Interestingly, compared to the patients negative on the DXM Test at the end of follow-up, the positive patients showed higher diastolic blood pressure values, assessed both clinically (81.6 ± 10.5 mmHg vs 83.7 ± 9.7 mmHg; p < 0.05) and through the ABPM (24-h: 71.3 ± 6.9 mmHg vs 76.6 ± 8.8 mmHg; <0.05; daytime: 73.9 ± 7.3 mmHg vs 79.2 ± 8.9 mmHg, p < 0.05; nighttime: 64.5 ± 7.2 mmHg vs 68.4 ± 8.9 mmHg; <0.05), and higher plasma levels of glycaemia (93.6 ± 17.7 mg/dL vs 97.3 ± 26.4 mg/dL; p < 0.05) and uric acid (4.8 ± 1.6 mg/dL vs 5.2 ± 2.1 mg/dL; p < 0.05). Furthermore, DXM test-positive patients during follow-up showed a significant reduction in the “dipping pattern” phenomenon compared to negative patients (25% vs 50%; p < 0.05).

Furthermore, we have compared baseline patients positive at DXM Test with patients positive during follow-up; interestingly, we showed that the latter group showed a statistically lower secretion of cortisol at basal level (407 ± 87 nmol/L vs 519 ± 238 nmol/L p < 0.05) and after DXM Test (78 ± 22 nmol/L vs 123.5 ± 23 nmol /L; p < 0.05); as well as lower levels of LDL (94.1 ± 21.5 mg/dL vs 115.4 ± 36.5 mg/dL; p < 0.05), lower pressure load at the 24-h systolic blood pressure (126.8 ± 12.4 mmHg vs 131.61 mmHg; p < 0.05), 24-h diastolic blood pressure (76.6 ± 8.8 mmHg vs 79.7 ± 10 mmHg; p < 0.05), diurnal diastolic blood pressure (79.2 ± 8.9 mmHg vs 81.9 ± 11.2 mmHg; p < 0.05), and lower dipping pattern (25% vs 41%; p < 0.05). To minimise the influence of the pre-laboratory phase, all the blood and urine samples were collected following the same procedure.
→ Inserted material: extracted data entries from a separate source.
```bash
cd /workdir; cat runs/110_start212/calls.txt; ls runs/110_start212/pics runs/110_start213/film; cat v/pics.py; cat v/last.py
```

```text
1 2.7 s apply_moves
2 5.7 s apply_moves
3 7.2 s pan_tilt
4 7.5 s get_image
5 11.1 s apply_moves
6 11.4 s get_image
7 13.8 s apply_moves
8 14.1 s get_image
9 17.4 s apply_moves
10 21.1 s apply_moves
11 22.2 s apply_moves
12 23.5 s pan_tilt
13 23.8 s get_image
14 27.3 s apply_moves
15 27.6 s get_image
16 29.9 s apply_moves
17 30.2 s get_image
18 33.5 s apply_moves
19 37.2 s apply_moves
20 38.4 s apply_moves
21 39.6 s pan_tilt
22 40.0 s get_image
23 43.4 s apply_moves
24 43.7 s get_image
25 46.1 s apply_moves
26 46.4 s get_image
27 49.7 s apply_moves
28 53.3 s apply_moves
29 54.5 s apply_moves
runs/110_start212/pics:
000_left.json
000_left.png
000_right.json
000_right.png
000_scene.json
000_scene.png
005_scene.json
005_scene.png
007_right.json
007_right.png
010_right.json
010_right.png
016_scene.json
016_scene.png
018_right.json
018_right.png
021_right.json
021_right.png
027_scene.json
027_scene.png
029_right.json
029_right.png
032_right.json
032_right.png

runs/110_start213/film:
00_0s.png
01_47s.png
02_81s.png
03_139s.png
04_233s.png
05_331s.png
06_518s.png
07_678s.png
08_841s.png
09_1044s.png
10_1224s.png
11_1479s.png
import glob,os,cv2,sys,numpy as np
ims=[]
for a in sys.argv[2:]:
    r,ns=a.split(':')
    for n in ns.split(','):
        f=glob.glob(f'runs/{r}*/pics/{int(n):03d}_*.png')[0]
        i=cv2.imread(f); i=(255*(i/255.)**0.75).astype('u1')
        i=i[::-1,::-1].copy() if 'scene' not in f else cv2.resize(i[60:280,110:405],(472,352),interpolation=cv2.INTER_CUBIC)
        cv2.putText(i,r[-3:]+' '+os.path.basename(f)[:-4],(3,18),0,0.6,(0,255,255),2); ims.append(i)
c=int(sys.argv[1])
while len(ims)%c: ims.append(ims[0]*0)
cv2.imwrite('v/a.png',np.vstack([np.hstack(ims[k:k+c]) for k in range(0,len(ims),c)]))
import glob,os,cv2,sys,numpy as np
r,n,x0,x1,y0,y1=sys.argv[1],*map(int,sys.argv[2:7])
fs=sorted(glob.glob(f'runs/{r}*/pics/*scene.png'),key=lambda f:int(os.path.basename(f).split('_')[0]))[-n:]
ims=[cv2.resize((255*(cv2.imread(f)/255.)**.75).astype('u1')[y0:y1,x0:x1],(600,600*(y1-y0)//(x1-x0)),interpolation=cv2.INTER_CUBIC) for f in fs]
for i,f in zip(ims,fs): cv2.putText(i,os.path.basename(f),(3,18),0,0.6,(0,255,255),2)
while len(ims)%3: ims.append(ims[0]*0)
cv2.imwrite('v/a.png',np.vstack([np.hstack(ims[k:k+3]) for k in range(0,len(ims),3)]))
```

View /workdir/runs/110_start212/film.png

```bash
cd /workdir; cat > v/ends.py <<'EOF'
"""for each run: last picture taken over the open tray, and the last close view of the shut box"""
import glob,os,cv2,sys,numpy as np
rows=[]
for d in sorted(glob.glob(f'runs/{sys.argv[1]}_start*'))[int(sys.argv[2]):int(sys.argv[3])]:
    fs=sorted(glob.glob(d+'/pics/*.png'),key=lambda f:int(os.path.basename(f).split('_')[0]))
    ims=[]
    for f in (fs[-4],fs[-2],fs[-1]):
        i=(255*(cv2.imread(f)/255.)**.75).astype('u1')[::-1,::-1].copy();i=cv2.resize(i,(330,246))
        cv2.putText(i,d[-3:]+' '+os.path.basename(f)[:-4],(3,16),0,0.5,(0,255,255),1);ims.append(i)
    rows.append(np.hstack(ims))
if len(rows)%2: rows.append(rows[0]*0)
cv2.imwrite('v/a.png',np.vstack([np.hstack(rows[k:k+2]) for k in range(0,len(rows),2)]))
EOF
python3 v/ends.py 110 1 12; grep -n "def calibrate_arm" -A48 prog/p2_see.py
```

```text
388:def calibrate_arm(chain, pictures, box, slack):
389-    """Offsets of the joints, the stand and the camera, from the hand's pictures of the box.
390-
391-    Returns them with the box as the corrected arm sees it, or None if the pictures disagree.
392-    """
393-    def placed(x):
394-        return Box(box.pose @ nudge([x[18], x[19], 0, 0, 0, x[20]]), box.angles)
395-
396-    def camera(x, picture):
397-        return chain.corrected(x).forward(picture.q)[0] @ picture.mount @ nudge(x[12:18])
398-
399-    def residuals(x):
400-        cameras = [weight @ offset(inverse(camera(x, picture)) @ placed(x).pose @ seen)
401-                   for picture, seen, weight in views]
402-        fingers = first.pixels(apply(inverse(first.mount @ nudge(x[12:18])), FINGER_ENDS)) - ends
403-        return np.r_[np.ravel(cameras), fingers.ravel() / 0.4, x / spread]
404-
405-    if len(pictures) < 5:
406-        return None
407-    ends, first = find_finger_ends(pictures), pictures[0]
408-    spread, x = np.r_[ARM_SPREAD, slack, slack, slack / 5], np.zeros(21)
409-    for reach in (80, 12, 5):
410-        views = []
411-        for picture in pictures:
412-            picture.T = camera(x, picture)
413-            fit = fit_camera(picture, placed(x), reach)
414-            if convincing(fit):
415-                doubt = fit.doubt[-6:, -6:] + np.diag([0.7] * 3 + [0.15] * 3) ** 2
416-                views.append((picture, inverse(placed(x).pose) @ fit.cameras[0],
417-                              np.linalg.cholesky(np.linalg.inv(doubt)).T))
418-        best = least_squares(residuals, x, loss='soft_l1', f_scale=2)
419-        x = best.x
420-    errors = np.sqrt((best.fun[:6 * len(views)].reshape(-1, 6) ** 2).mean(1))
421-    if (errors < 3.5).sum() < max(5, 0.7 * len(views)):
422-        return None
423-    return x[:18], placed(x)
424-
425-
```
A peripheral vein was accessed to collect 4 mL of blood in a specific tube containing 18 IU. of lithium heparin per mL of blood. Within one hour, the samples were centrifuged at 2000 rpm for 10 min at 25 °C. Urine samples were collected over a 24-h period (from 7:00 a.m. to 7:00 a.m. the next day) in a sterile container kept in a cool, dark place. Particular care was taken to ensure that no portion of the urine was lost during collection.

4. Discussion

Adrenal Incidentaloma (AI) refers to an adrenal mass detected on imaging procedures performed for reasons not related to suspected adrenal disease, particularly apparent in recent decades due to the frequent use of instrumental evaluations. International Guidelines recommend that every patient presenting AI undergo a careful assessment of both the possible malignant nature (primitive of the adrenal gland or as metastatic recurrence) and the possible hormone overproduction [2,10]. Among the primary causes of excessive hormone production —such as primary hyperaldosteronism, pheochromocytoma, hypercortisolism and hyperandrogenism—it is crucial for these patients to undergo a 1-mg overnight DXM suppression test to exclude autonomous cortisol secretion, using plasma cortisol levels post DXM ≤ 50 nmol/L (≤1.8 μg/dL) as a diagnostic criterion for the exclusion of autonomous cortisol secretion [10].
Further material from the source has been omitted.